World weary writer Fernando (Germán Jaramillo) returns to his Medellin home after 30 years, expecting to die. Medellin has changed a great deal – for the worse. His melancholy is disturbed by love when he is introduced to Alexis (Anderson Ballesteros), a tough kid, last survivor of a street gang. Alexis carries a gun like most of his fellows, and Fernando almost gets accustomed to it as their relationship deepens. Death is a constant companion in Medellin, and when it comes to visit, Fernando is devastated. His grief is not lessened when he meets Wilmar (Juan David Restrepo), another boy just like Alexis – perhaps his reincarnation. But Wilmar has a terrible secret.

The authenticity and immediacy of this chilling story give it an unequalled atmosphere...

Fernando, a 60-year-old gay writer, returns to the city where he grew up, Medellin in Colombia, known today as the drug capital of the world. He`s lived in exile for decades; now he`s come home to a city he doesn`t recognise, a city where gang violence erupts on the streets on a daily basis, where fireworks signal the successful shipment of more drugs across the U.S. border. Fernando begins an affair with Alexis, a street kid, and at first he is shocked by the degree of violence surrounding his young companion - but, frighteningly, violence is something you become used to.

Barbet Schroeder is one of the world`s most cosmopolitan directors; born in Iran, he spent part of his childhood living in Colombia before returning to France where he became established as a producer and director.

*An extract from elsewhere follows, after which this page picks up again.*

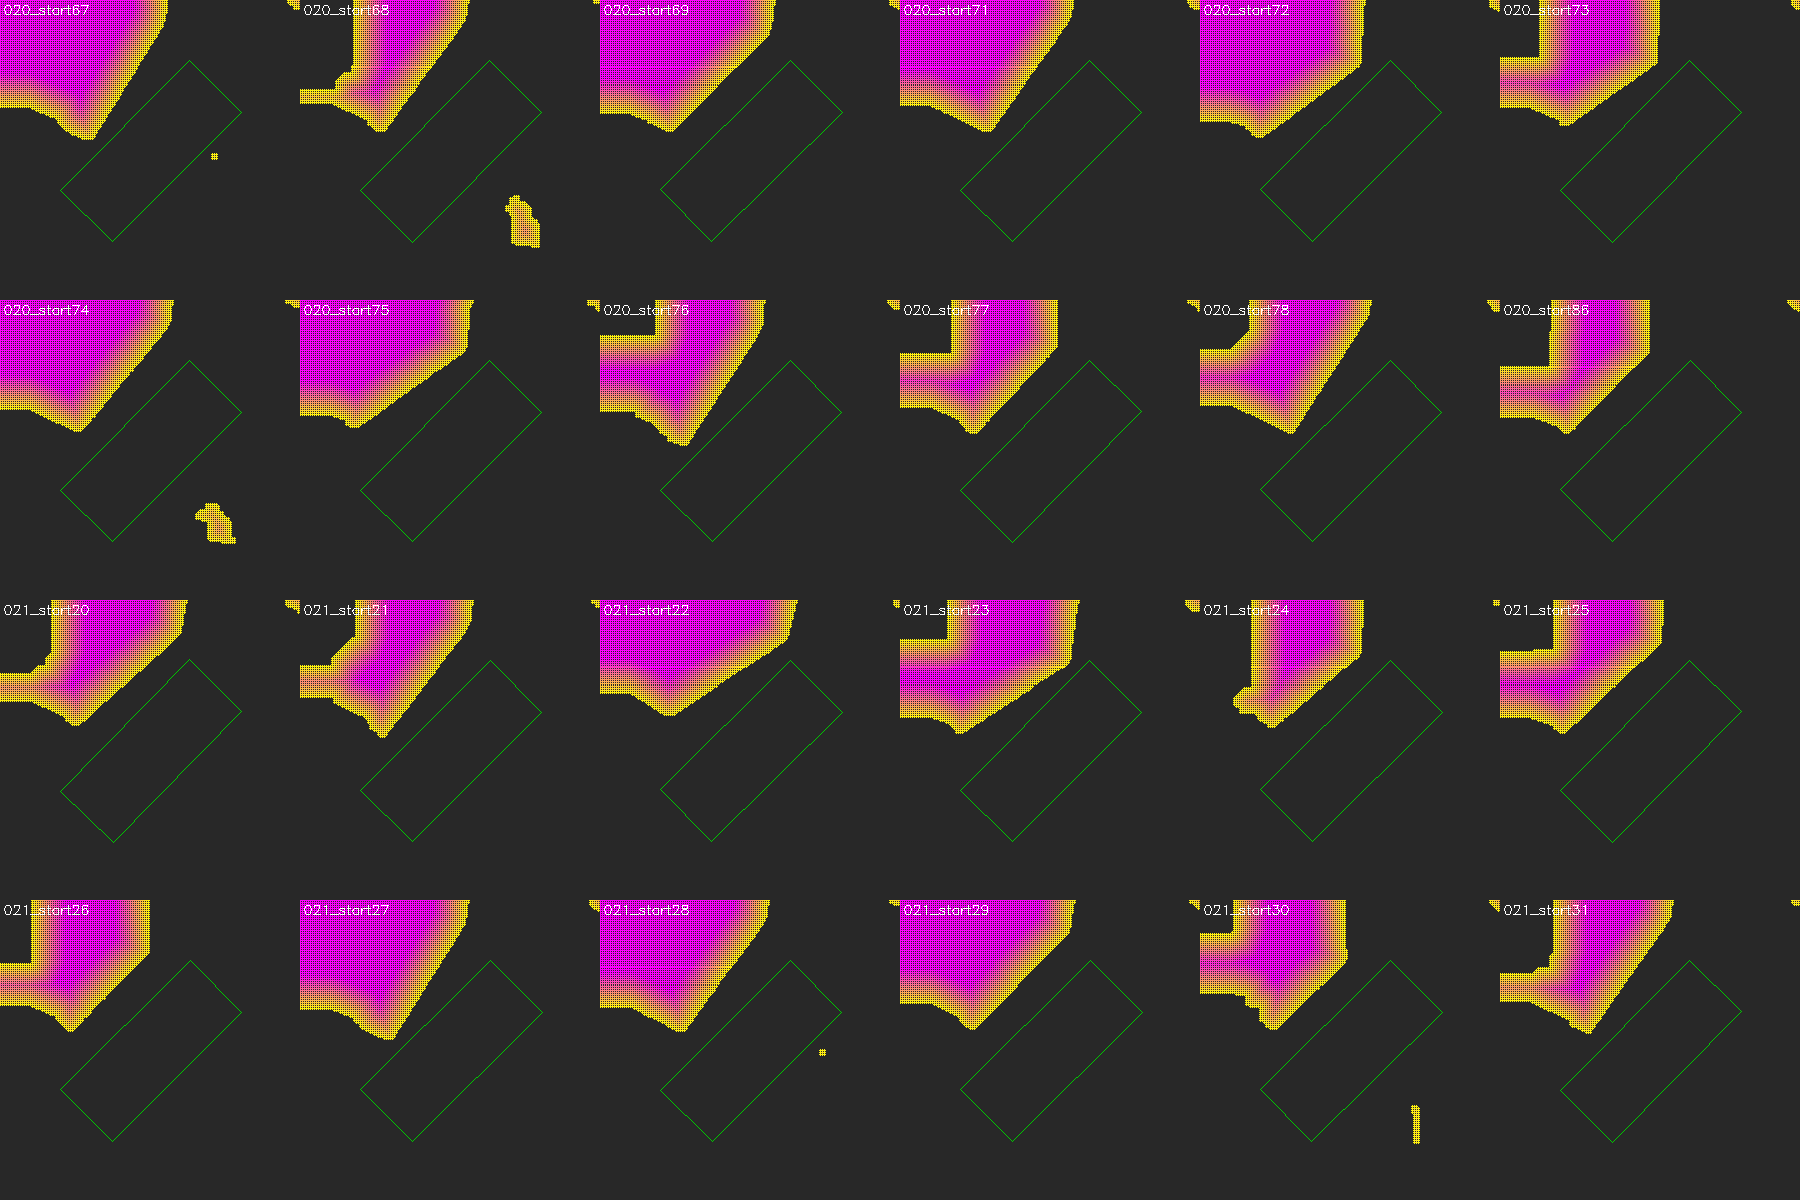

His Hollywood films have included thrillers like Single White Female and Kiss Of Death, but nothing that would prepare you for this new film, which was shot, using a digital video camera, on the dangerous streets of Medellin. The authenticity and immediacy of this chilling story give it an unequalled atmosphere; and it`s disturbing to hear that Anderson Ballesteros, who, in real life, lived much the way Alexis does in the film, went back on the streets after filming was completed. Colombian stage actor German Jaramillo lends authority to the role of the tired, resigned Fernando in this utterly real, extremely disturbing film.